March corn futures closed last week at $3.87 ¼ per bushel.
Price weakness on Friday resulted in a lower weekly close with March corn futures finishing down 2-cents per bushel week-on-week.
On Thursday, March corn futures traded up to their highest level since November 5, 2019, making a day high of $3.94. However, after failing to push above that level again on Friday, selling pressure quickly ensued.
Market observers have tried to link corn’s recent price resilience and ability to avoid deeper downward corrections below $3.80 per bushel to a slight improvement in U.S. corn export sales.
Friday’s weekly Export Sales report showed corn sales of 39.6 million bushels for the week ending 1/16/2020 (Japan and Mexico primary buyers).
And although this total was 92% higher than the prior 4-week average, crop year-to-date corn export sales remain 37% behind a year ago (-471.6 million bushels).
Thursday’s weekly EIA report showed U.S. ethanol stocks surging back over 24.0 million barrels and up to their highest level since July 26, 2019.
Since ethanol stocks dipped to approximately a 3-year low of 20.277 million barrels on November 22, inventories have rebounded by +3.75 million barrels in just 8-weeks. Not surprisingly the rapid ascent in stocks has been preceded by U.S. ethanol production returning to near maximum capacity. Industry “average” ethanol margins have again turned negative with spot Chi Platts ethanol values down 26 ¾-cents per gallon (high-to-low) since November 26.
My market opinion on March corn futures remains the same: Range bound price action is to be expected in the absence of a sustained improvement in U.S. corn demand ($3.95 by $3.70 per bushel).
With 2019/20 U.S. corn ending stocks projected at 1.892 billion bushels, 2020/21 U.S. corn carryin stocks should be more than adequate.
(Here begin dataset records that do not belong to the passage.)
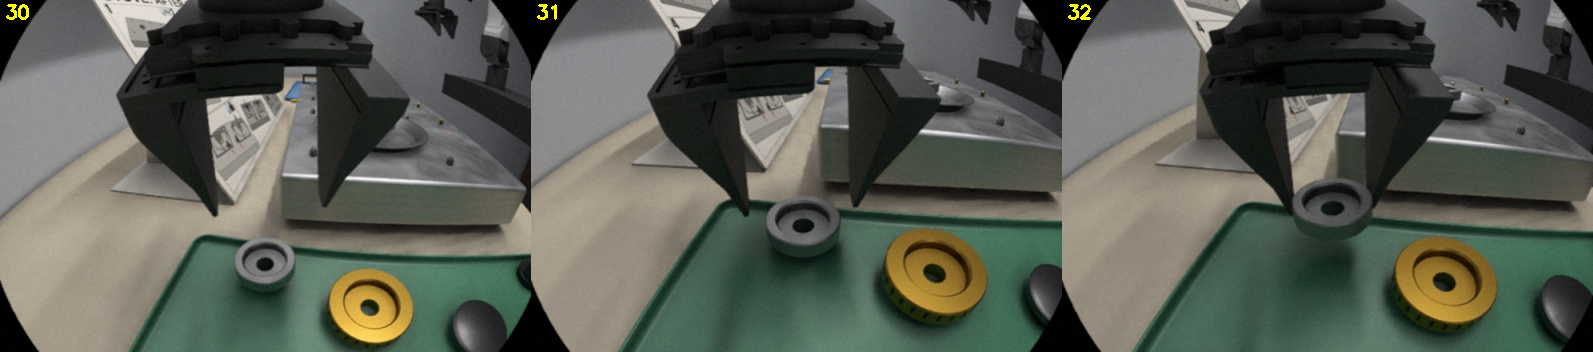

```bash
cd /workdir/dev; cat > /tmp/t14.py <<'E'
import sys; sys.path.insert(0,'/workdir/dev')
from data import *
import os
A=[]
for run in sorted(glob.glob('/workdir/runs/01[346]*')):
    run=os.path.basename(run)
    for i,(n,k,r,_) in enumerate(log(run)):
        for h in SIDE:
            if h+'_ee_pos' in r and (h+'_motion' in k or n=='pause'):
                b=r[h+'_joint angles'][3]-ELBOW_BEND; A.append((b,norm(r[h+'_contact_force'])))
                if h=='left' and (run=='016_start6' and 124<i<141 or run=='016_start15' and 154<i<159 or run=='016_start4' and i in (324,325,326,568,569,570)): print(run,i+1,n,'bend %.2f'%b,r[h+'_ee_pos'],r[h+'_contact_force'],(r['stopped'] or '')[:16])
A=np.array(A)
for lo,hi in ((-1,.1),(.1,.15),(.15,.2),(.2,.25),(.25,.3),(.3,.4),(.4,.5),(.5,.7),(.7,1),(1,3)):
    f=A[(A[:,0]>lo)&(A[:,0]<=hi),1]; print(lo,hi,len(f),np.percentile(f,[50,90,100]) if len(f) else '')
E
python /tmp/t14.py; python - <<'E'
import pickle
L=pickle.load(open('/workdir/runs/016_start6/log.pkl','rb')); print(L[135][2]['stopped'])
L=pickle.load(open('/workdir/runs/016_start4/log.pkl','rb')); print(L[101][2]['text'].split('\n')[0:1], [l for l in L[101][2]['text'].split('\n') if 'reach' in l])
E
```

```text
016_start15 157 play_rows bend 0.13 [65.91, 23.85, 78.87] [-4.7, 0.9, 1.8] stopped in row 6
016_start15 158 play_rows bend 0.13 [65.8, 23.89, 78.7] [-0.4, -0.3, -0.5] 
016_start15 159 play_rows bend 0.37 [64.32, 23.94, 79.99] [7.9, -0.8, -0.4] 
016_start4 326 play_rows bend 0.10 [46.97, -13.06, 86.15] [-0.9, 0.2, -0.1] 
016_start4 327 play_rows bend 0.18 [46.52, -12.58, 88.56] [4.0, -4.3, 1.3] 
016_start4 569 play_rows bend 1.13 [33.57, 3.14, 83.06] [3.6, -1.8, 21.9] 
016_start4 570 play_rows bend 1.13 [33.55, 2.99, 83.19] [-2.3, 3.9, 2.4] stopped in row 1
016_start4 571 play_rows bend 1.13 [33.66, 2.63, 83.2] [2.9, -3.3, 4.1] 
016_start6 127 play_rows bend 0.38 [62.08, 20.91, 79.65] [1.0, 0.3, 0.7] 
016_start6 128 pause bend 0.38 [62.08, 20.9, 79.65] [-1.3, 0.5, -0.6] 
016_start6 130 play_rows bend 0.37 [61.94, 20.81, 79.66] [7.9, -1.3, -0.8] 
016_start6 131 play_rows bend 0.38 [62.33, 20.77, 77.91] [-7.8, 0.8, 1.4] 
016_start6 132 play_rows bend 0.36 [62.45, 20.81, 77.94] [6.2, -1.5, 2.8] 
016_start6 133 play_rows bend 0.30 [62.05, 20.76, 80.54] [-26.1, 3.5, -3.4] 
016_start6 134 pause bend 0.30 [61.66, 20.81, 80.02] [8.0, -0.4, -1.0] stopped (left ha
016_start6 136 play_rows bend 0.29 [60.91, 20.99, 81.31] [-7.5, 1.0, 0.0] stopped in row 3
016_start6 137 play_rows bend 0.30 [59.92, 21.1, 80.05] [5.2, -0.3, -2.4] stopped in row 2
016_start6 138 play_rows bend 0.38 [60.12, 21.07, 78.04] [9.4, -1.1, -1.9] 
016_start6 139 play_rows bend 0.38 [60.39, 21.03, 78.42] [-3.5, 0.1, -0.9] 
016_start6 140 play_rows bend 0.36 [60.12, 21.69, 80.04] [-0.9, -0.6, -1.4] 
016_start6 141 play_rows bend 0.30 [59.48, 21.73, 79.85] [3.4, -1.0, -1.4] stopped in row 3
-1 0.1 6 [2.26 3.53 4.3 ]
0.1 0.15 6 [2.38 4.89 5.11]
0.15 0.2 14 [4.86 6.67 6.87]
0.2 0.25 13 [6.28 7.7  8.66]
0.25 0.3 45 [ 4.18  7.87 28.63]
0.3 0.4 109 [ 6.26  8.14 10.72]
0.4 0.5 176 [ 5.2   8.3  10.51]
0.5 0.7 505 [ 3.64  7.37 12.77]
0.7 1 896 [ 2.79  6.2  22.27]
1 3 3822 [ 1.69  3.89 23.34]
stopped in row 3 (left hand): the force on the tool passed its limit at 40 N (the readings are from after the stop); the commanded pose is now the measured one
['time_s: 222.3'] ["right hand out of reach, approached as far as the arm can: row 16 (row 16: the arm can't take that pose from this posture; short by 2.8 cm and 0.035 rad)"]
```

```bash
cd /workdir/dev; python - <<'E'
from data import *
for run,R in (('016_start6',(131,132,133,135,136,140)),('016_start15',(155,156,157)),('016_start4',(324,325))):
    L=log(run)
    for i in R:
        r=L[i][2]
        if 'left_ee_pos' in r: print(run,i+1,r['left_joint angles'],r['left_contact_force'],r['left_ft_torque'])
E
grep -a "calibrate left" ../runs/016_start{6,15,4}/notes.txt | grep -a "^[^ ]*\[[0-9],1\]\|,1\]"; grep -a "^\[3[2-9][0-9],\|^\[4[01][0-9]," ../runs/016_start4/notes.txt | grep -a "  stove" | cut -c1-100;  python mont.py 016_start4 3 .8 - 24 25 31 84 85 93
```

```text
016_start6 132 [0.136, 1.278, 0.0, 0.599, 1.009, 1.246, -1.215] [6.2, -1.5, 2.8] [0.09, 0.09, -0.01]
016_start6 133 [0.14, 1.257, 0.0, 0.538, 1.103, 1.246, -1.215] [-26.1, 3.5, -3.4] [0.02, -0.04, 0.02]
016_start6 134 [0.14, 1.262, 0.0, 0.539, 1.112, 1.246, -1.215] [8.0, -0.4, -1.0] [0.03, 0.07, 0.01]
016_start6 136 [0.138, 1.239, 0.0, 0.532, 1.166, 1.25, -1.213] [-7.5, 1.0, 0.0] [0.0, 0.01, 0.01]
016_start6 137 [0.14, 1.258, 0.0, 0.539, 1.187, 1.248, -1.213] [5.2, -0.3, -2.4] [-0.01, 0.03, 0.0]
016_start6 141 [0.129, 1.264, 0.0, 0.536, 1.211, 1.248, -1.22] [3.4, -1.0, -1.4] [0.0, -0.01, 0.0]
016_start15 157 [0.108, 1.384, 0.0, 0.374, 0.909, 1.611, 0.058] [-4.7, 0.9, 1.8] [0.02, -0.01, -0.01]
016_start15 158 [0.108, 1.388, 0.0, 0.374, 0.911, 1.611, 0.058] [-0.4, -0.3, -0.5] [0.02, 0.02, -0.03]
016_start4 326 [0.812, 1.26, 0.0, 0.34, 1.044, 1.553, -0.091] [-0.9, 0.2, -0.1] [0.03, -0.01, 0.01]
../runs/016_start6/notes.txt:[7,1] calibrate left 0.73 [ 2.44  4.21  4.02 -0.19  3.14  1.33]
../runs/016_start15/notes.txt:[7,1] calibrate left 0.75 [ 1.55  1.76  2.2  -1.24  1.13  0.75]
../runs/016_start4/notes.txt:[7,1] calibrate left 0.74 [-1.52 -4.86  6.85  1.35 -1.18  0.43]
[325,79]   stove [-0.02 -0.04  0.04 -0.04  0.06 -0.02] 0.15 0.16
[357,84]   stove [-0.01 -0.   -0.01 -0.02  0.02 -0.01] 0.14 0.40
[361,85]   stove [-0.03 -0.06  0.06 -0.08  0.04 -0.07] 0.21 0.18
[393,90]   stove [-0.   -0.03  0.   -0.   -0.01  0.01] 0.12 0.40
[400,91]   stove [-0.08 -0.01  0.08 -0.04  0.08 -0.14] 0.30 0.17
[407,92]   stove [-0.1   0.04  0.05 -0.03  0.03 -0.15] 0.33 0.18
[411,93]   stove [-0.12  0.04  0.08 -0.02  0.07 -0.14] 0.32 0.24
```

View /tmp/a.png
Furthermore even after applying IEG Vantage’s recently revised 2020/21 U.S. corn planted acreage forecast of 93.44 million acres (slightly below their December estimate, as well as, the USDA’s Baseline estimate of 94.5 million), 2020/21 U.S. corn production is still expected to approach 15.3 billion bushels (current record high = 15.148 billion bushels in 2016/17).
This is predicated on a U.S. corn yield ranging from 178 to 178.5 bpa. These types of supply-side forecasts should limit corn’s ability to sustain futures rallies during Feb/Mar/Apr above $4.00 in CH20 and CK20 ($4.05 to $4.10 CZ20).
Other Pricing Considerations:
- Corn Basis: I would expect Midwest basis levels to remain historically firm, as long as ethanol plants remain cash positive EBITDA (location specific influenced by FOB ethanol netbacks and plant efficiencies). The Dec 1 corn stocks estimate of 11.4 billion bushels was down nearly 550 million bushels versus 2018 (-5%) with farmers holding approximately 63% of those stocks on-farm. Therefore I’m assuming farmers will be extremely selective in moving bushels leveraging their space versus the consistent need for bushels from End-Users and their own internal space limitations.
- Managed Money Position: Friday’s Commitment of Traders report showed Money Managers trimming their net short corn position to just -67,804 contracts. This is down from -114,801 contracts in early December. There is however no strong seasonal tendency for Money Managers to be long or short in January. For example, versus the same week a year ago Money Managers were carrying a net long in corn of approximately +44k. Conversely in 2018 Money Managers were riding a net short in corn over -220k contracts. Therefore its difficult to project how they will adjust going forward.
ONE FINAL NOTE: The highest December corn has traded during Feb/Mar the past 5-years is $4.21 ¾ on 2/9/2015.
Author hedges corn futures and may have a position at the time of publication. Any opinions expressed herein are solely those of the author, and do not in any way represent the views or opinions of any other person or entity.